Surprise! Si le Parti libéral est reporté au pouvoir, nos impôts seront réduits de 950 millions. Jean Charest s'est dépêché de sortir ce lapin de son chapeau hier midi, juste avant que Mario Dumont ne rende public le budget de l'an 1 d'un éventuel gouvernement de l'Action démocratique et lui coupe ainsi son effet.
L'annonce du premier ministre Charest, pour inattendue qu'elle ait été, sera sans doute accueillie avec intérêt. En ajoutant 700 millions aux 250 millions prévus à cette fin dans le budget Audet, il s'assure de baisses d'impôt sensibles. Elles seront de l'ordre de 750 $ par contribuable en moyenne.
La question qui doit être posée est cependant toute autre: pourquoi cette précipitation à utiliser presque entièrement la marge de manoeuvre obtenue du gouvernement Harper? Pendant toutes ces années de bataille sur le déséquilibre fiscal, Jean Charest ne faisait-il pas valoir combien nombreux étaient les besoins du Québec auxquels il ne pouvait répondre parce que les ressources étaient à Ottawa?
Le chef libéral avait devant lui plusieurs choix. Il aurait pu affecter une partie des transferts de 905 millions obtenus du fédéral à la réduction des listes d'attente. La santé est, nous répète-t-il sans cesse, sa «première priorité». Il aurait pu en attribuer une autre part au financement des universités. À ce sujet, il a mené la charge au nom des autres provinces, ces deux dernières années, pour obtenir le rétablissement des transferts de paiement pour l'enseignement postsecondaire. Il réclamait 2,2 milliards. Le budget Flaherty n'accorde que 800 millions, cela à compter de 2008 seulement. On est très loin du compte.
Le choix fait par M. Charest est purement électoral. Mario Dumont l'attribuait hier au «traumatisme de Verchères», une allusion à cette visite d'usine où le premier ministre s'est fait reprocher par un ouvrier d'avoir haussé les tarifs des services publics sans réduire comme promis les impôts. On pourrait penser aussi que le premier ministre avait calculé son geste, prévoyant que le budget Flaherty lui apporterait de bonnes nouvelles. Dans un cas comme dans l'autre, le premier ministre se trouve à jouer les pique-assiettes. C'est justement ce que l'ancien premier ministre Jean Chrétien disait craindre lorsque les provinces venaient lui présenter leurs demandes sur le déséquilibre fiscal. Si elles veulent baisser les impôts, qu'elles le fassent avec leur argent, répliquait-il.
L'attitude adoptée par le Parti québécois et l'Action démocratique, quant à l'utilisation qu'ils feraient de ces transferts additionnels d'argent d'Ottawa, est beaucoup plus conforme à l'esprit dans lequel ils sont accordés par le gouvernement fédéral.
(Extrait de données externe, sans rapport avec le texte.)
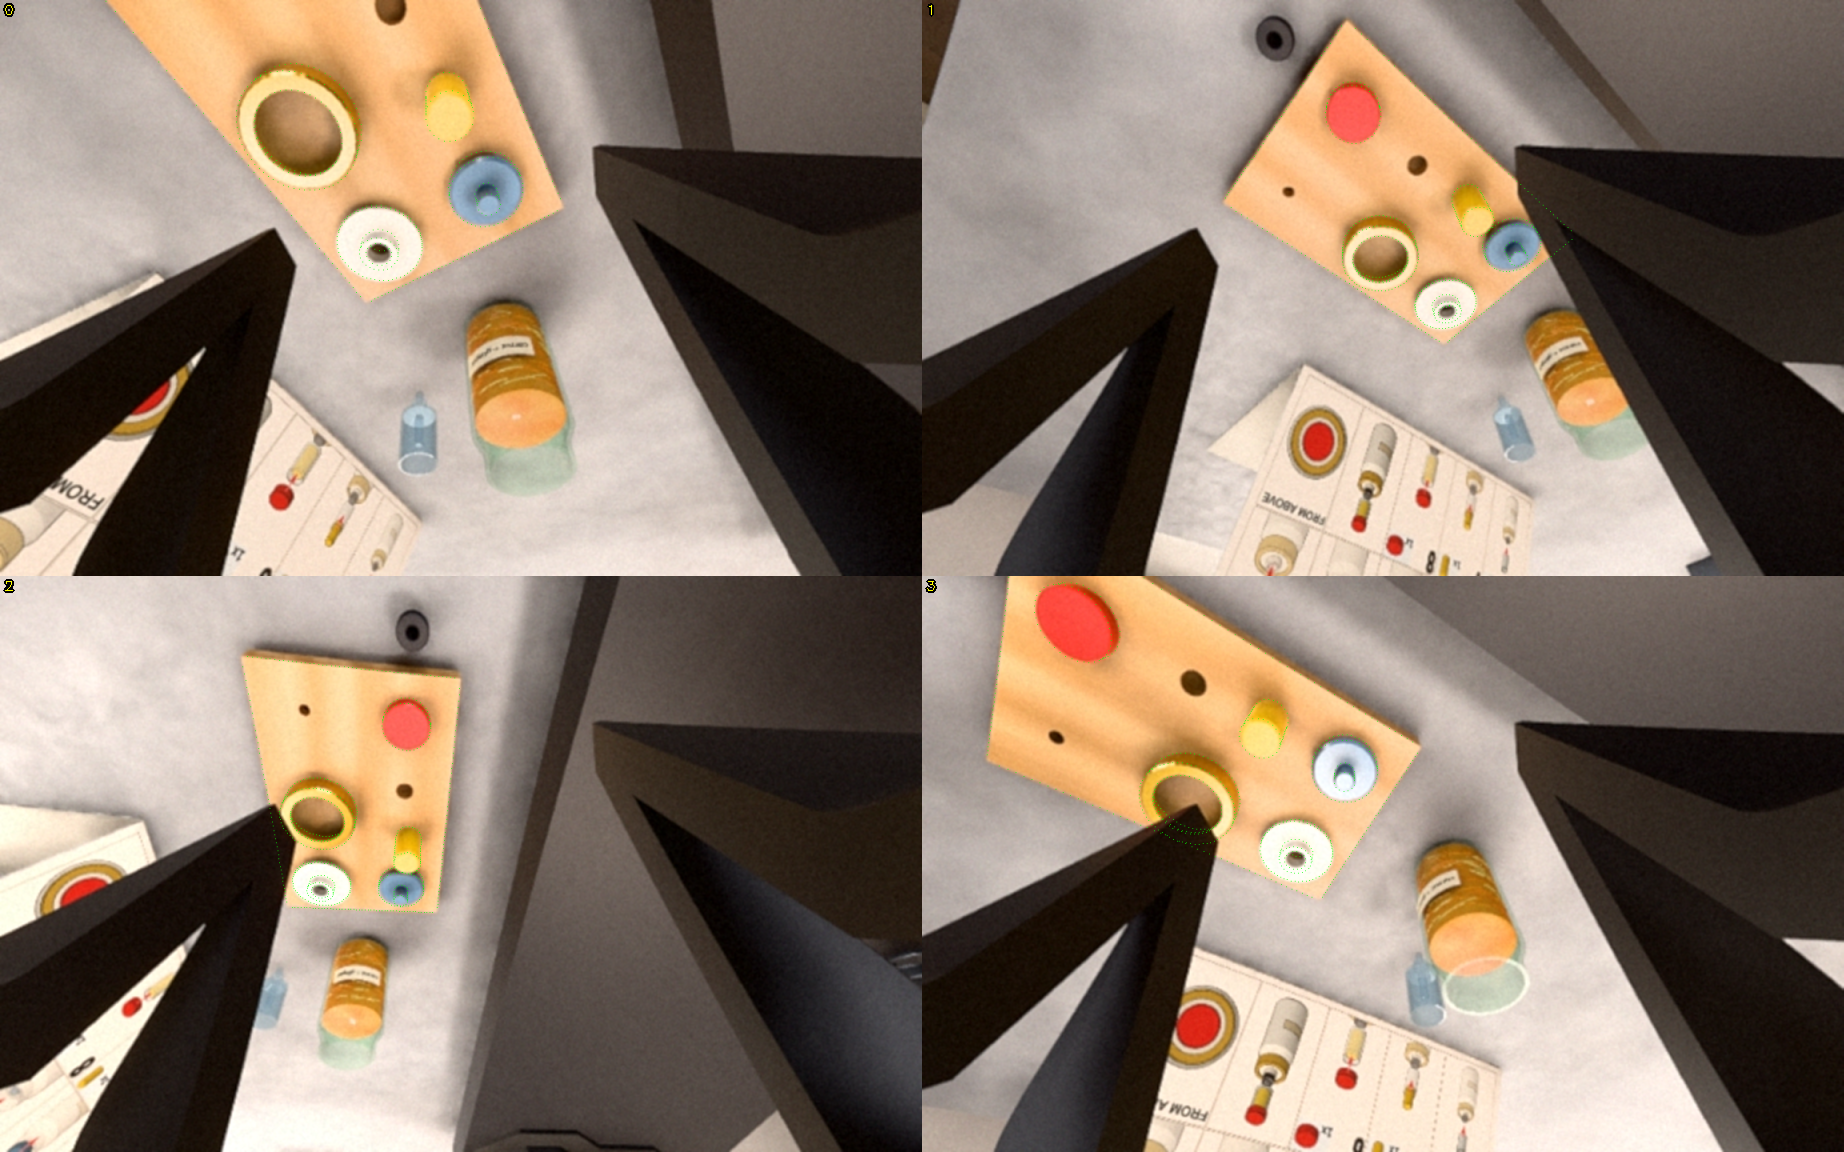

La marge de manoeuvre que représentent ces 905 millions leur servira à assurer des services aux Québécois. Quant aux diminutions d'impôt, ni l'un ni l'autre n'en envisagent, à moins que le PIB du Québec ne rebondisse.
La réplique donnée à Jean Charest hier par ces deux partis visait à montrer que, élus, ils seraient davantage responsables que le Parti libéral, dont le cadre financier est le plus généreux. À cet égard, le chef adéquiste s'est mérité la palme de l'austérité en présentant en après-midi son budget de l'an 1. Lui qui a déjà dit qu'il serait «gratteux», il veut l'être manifestement à l'extrême. Il s'en tient à des engagements de 1,7 milliard, qu'il financera par des réductions de dépenses dont on ne sait comment il les obtiendra. Celles-ci sont de l'ordre de 1,2 milliard au total.
Équilibrer le budget du Québec demeure un exercice toujours incertain. Déjà dans son budget déposé la veille des élections, le ministre des Finances, Michel Audet, prévoyait une impasse budgétaire de un milliard pour l'exercice 2008-2009. Au contraire d'Ottawa, on est loin d'être arrivé à l'ère des surplus à Québec. Pour quiconque sera au gouvernement, boucler la boucle sera la quadrature du cercle ces prochaines années. Encore plus pour ceux qui se seront montrés trop généreux avec les électeurs, surtout qu'il ne sera plus possible de se retourner vers Ottawa, dont le magasin général est désormais fermé.